Seared Bug tail, squid ink fettuccini & a charred corn salsa

Posted February 3, 2015 by Hannah
Seared Bug tail, squid ink fettuccini & a charred corn salsa

Posted in : Cuisines :
  • Prep Time :
    20 min
  • Cook Time :
    10 min
  • Ready Time :
    30 min





    • 300g "OO" Pasta Flour
    • 2 Eggs
    • 1 Egg yolk
    • 1tsp Olive oil
    • 1tsp Squid ink
    • pinch Salt

    Bug Tail

    • 8 Medium Bugs
    • 25ml Olive oil
    • seasoning


    • 2 Cobs of Corn
    • 1 Punnet of Vine ripened cherry tomatoes
    • 2 sprigs Parsley
    • 1/2 Red Onion
    • 1 Lime
    • 50ml Olive oil
    • seasoning


    • 10 Warrigal Green leaves or Basil
    • 40ml Olive oil



    1. Blend flour, salt, oil and squid ink together in a food processor.

    2. Whilst blending, add eggs 1 at a time followed by the egg yolk. Blend until mix starts to come together.

    3. Remove dough from mixer and kneed until dough becomes smooth and softer. Approx 5 minutes. Then rest in the fridge for 30 minutes.

    4. Roll through a pasta machine at number 1, 7 times (this is called layering your pasta) then roll to number 5. Followed by your fettuccini attachment. Remember to dust your pasta lightly with flour as you are going so pasta does not get to moist and stick.

    7. To cook, bring a large pot of water to boil and add 1 tsp of salt. Cook until al dente (firm to the bite)

    Bug Tail

    1. Remove tail meat by grabbing both head and tail separately (using a cloth so not to spike yourself) and pulling tail off. Then cut either side of your belly flap from the neck end to the tail. pull meat free.

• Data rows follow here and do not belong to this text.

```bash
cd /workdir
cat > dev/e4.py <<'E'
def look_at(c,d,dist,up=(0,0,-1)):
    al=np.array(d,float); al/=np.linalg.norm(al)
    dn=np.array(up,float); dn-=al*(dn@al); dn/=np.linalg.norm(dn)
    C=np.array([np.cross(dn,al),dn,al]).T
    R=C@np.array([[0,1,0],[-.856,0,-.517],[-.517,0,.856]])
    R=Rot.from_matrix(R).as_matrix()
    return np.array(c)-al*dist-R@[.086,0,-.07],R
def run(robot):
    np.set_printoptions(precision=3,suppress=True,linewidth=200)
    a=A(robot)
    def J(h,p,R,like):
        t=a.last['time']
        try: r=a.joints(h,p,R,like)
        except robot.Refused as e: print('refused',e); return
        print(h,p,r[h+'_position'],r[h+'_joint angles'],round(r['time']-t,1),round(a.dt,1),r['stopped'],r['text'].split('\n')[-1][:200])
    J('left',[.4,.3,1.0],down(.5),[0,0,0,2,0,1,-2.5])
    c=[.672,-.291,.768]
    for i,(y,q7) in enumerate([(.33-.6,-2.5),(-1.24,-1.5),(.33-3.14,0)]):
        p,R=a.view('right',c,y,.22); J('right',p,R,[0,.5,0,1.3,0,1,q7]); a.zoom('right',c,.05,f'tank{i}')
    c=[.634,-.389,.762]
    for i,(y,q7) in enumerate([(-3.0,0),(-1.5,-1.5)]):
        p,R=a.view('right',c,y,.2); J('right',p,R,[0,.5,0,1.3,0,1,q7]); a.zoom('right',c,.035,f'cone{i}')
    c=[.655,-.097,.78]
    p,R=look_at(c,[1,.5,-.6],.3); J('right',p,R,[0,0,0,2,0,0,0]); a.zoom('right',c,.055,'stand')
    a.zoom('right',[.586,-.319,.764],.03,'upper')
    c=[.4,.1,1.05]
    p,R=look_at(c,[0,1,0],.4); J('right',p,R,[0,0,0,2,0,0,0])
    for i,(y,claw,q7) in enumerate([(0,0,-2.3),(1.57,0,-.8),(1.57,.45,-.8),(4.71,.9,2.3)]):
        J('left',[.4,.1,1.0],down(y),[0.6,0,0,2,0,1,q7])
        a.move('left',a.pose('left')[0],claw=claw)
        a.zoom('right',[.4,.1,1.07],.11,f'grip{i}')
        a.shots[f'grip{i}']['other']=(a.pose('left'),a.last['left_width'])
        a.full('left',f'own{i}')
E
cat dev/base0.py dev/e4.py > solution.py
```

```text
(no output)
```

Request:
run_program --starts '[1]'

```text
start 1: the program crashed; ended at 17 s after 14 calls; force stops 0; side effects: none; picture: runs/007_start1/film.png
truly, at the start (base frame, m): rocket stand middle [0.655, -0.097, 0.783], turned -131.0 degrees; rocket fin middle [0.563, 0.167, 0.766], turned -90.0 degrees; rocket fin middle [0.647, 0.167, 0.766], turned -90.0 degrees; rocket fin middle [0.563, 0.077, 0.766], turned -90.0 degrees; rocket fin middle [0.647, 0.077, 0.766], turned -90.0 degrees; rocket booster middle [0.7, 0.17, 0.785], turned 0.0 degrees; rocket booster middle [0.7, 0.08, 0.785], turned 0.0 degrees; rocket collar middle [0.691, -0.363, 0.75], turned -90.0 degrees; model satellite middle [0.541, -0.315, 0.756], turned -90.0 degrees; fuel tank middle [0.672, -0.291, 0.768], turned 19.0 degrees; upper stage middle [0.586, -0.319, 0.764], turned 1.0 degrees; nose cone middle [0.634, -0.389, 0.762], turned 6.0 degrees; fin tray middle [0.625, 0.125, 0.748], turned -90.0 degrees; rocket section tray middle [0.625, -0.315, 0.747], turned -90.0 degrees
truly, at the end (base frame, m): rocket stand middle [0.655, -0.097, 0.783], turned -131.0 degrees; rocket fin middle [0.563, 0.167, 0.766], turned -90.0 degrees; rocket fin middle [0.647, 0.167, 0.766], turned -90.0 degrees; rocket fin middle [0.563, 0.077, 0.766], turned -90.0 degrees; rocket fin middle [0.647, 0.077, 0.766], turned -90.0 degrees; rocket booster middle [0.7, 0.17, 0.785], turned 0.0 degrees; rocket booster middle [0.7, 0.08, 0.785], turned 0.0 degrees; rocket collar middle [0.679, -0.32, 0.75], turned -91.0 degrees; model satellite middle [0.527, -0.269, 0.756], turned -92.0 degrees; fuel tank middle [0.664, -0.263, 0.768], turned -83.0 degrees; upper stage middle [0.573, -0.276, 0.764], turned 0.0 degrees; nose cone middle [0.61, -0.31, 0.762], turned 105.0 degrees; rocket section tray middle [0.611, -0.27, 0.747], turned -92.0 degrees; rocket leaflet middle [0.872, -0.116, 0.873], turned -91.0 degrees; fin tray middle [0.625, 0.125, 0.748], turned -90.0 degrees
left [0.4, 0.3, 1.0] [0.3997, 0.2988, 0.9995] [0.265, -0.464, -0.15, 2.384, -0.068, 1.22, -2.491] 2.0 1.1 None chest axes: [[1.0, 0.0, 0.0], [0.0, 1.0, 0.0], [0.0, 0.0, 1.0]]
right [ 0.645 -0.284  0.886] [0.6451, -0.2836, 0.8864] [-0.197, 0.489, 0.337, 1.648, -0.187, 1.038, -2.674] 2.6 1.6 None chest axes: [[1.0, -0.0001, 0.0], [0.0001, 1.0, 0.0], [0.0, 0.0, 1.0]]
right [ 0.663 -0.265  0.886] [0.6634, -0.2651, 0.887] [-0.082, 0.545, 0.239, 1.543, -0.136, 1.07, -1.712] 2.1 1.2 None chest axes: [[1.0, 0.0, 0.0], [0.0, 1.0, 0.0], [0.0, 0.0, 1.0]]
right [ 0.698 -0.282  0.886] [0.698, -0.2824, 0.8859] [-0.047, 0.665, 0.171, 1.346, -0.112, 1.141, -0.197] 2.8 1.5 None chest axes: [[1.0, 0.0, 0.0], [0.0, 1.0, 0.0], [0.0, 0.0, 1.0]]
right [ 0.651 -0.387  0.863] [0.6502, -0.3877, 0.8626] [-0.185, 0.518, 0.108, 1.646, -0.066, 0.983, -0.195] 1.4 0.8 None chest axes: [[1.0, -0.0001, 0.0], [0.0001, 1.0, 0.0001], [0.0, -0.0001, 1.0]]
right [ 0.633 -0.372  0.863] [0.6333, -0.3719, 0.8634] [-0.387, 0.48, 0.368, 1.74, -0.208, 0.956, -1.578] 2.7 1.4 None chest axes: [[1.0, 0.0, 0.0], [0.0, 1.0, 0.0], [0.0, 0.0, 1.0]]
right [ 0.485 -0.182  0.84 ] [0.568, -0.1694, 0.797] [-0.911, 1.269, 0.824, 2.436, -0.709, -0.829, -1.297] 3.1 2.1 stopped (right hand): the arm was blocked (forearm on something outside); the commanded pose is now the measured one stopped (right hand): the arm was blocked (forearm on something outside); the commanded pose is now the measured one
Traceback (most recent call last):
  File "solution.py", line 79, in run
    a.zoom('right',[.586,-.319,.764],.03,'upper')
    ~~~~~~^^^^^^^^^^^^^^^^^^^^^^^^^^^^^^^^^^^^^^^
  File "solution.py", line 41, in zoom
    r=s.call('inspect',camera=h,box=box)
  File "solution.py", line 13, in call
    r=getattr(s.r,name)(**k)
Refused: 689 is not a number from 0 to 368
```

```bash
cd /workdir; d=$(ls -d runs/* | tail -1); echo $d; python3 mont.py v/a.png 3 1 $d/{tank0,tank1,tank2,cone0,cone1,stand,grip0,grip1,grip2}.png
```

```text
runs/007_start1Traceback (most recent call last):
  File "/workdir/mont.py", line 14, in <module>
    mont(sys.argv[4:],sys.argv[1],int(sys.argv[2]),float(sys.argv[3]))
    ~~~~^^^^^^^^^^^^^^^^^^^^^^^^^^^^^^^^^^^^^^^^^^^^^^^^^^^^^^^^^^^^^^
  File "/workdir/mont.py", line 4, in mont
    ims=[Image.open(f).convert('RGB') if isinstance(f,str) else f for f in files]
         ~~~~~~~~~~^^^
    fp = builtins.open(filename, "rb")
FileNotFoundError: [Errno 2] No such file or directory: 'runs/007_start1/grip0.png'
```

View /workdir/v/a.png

    2. Heat oil in pan and seal meat on either side for 30 seconds.

    3. Season and rest.

    4. To finish cooking place in an oven at 180 for approx 3 minutes or meat is just white in center


    1. Peel away husk of your corn and char your cobs in a pan or bbq for 8 minutes cooking evenly on all sides. Let cool and cut away kernels.

    2. Dice your tomatoes & onion. Chop your parsley.

    3. Juice lime and mix ingredients together. (Lime juice to taste depending on the size of your lime)

    4. To make your warrigal green oil just blend oil and warrigal greens. This should be done fresh to get the most colour from your greens. Replace with basil if your do not have warrigal greens.


    To Serve, place you pasta in a twirl on the bottom of your plate. Spoon over your salsa and place your bugs on top. drizzle juice from salsa over bugs and dress with warrigal oil.